Perhaps companies should consider giving them away as a promotional tool.
Take for example, 3DO's Heroes of Might and Magic. This is a fun little strategy game where you control a set of Heroes and try to conquer the land while defending your own castles. It involves a nice mix of resource management, investment, and fighting, which make the game fun.
The current version at this writing is HOMM 5, but HOMM 3, even HOMM 2, are also quite fun.
The thing about the older HOMM's is that they are missing certain little niceties, like fun and interesting rule tweaks, and convenient keyboard shortcuts. I could make long lists of these, but let's just hypothesize for a minute, that 3DO took the game, and tweaked it to provide a back-end programming interface. So that independent developers can more or less rewrite the rules of the game, and to nutty things, like...

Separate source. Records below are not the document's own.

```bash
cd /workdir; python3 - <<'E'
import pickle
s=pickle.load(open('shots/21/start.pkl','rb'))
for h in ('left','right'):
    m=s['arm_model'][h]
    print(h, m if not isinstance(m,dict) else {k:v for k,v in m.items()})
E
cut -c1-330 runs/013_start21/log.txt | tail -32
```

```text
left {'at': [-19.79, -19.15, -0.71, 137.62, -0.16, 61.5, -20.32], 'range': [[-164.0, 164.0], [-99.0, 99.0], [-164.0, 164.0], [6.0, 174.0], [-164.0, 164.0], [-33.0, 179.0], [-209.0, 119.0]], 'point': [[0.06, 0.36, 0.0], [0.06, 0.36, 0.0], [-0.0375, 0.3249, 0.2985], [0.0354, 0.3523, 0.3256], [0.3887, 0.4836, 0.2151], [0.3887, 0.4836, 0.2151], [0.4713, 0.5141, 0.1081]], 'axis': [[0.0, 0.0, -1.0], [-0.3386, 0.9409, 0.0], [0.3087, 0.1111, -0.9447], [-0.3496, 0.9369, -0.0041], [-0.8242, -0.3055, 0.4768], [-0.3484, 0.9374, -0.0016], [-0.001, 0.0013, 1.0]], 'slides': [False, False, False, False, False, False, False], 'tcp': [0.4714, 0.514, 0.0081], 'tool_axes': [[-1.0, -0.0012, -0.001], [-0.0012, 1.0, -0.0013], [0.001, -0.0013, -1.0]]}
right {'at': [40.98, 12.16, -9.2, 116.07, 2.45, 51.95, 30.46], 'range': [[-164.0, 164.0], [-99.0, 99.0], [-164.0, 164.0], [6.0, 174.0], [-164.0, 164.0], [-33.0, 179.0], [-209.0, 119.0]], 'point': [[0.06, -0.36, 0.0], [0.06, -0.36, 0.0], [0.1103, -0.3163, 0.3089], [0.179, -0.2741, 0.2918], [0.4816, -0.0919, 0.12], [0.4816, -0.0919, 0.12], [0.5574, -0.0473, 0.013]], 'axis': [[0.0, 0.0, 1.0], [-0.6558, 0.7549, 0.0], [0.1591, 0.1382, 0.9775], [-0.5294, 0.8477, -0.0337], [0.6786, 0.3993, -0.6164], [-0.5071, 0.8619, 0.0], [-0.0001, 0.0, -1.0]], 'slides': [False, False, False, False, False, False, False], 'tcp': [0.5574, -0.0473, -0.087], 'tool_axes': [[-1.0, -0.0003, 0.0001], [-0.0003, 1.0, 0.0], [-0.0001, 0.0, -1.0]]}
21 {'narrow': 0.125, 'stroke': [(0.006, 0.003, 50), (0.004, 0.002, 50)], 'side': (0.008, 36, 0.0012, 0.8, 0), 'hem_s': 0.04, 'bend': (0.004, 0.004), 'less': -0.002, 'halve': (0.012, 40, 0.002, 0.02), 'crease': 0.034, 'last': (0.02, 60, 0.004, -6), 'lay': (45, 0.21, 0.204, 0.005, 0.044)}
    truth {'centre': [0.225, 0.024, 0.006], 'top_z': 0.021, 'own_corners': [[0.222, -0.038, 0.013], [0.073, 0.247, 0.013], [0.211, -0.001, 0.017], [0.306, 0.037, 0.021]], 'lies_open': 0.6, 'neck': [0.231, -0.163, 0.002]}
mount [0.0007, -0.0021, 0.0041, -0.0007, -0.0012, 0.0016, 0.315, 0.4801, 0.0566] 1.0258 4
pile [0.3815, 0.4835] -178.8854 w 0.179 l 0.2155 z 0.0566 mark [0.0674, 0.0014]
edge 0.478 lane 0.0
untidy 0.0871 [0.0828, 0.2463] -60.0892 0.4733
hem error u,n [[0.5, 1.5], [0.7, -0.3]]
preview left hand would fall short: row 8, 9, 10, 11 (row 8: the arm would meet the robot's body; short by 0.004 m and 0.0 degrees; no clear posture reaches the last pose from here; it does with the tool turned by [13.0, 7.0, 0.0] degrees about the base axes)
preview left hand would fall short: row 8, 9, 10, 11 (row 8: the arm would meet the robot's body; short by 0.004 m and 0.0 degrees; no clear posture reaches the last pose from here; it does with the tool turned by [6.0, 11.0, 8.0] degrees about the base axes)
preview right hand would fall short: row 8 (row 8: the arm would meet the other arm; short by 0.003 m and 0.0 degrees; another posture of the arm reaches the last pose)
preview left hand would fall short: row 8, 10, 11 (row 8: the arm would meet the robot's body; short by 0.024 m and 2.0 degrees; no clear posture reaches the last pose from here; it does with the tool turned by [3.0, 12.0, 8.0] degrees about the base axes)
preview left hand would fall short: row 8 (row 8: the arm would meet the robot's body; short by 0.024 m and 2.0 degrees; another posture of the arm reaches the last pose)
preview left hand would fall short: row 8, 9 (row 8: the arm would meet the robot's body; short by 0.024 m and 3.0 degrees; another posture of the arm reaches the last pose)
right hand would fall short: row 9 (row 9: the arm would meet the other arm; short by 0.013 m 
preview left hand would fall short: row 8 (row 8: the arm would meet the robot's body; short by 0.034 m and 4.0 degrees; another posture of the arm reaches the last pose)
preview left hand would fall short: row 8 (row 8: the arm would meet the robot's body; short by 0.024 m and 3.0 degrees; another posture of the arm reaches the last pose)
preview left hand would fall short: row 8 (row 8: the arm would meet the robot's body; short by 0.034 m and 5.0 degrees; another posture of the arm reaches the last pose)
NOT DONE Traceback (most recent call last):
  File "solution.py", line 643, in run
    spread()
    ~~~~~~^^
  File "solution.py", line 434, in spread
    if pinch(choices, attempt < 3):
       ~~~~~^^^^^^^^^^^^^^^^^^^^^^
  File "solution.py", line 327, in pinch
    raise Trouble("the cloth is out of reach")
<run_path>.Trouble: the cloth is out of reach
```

- Make it so that your hero can fly, if 100% of the hero's army can fly (e.g. all black dragons).
- Make it so that you can hotkey your way through your castle list while building.
- Add a hotkey to "buy all creatures" from a castle.
- Allow you to automate creature purchases at certain castles. A dialog could appear at the beginning of each week; "buy all newly hatched creatures?"
- Invent new magical artifacts
- Invent new spells (perhaps only using existing spell effects though, for simplicity)
- Write new artifical intelligence scripts for the computer-played Heroes.
- Make the world maps larger, and larger, and larger. Perhaps huuuge. And even maybe wrap around a sphere...
- Make interesting multiplayer versions of Heroes.
- Add multi-step quests.
- Create new monsters, maybe even boss monsters.
- Create a PDA-compatable version of heroes.
So what would the effect of this be? First, if the game is free, more people will try it. And once they get addicted to HOMM3, some percentage of them will decide to buy HOMM5 and get the real thing.
Remixers will create entirely new ideas (for free), and players will play-test and fine-tune (again, for free) that can be incorporated into future versions of HOMM.
I really think that game scripting is an idea whose time has come.
Of course, it becomes obvious while writing this that game scripting is a feature that should not be limited to the outdated versions. HOMM 5 should definately also support scripting. But it's possible to generate enormous media attention for the HOMM franchise by re-deploying the older versions of HOMM into the wild... armed with some funky new capabilities...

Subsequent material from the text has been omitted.